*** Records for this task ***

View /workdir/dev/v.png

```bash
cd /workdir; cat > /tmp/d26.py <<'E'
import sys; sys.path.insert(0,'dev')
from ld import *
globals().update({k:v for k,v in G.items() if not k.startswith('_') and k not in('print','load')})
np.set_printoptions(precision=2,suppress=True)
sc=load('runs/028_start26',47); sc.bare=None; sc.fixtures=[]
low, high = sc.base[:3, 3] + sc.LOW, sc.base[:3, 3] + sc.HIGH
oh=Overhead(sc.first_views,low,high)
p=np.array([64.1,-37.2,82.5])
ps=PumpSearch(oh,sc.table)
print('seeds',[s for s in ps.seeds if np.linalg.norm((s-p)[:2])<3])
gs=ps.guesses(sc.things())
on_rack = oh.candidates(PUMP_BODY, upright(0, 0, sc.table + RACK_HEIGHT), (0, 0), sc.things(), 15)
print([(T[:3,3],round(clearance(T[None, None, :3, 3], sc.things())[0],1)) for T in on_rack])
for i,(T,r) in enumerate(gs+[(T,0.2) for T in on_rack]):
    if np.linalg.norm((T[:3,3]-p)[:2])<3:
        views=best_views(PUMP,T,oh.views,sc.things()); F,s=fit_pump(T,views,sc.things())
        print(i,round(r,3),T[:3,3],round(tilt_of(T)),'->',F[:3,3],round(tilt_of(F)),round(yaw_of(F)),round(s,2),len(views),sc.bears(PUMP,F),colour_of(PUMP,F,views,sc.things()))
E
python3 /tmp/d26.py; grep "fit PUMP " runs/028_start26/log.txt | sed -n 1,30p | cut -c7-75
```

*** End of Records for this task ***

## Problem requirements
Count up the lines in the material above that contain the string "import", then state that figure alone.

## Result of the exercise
2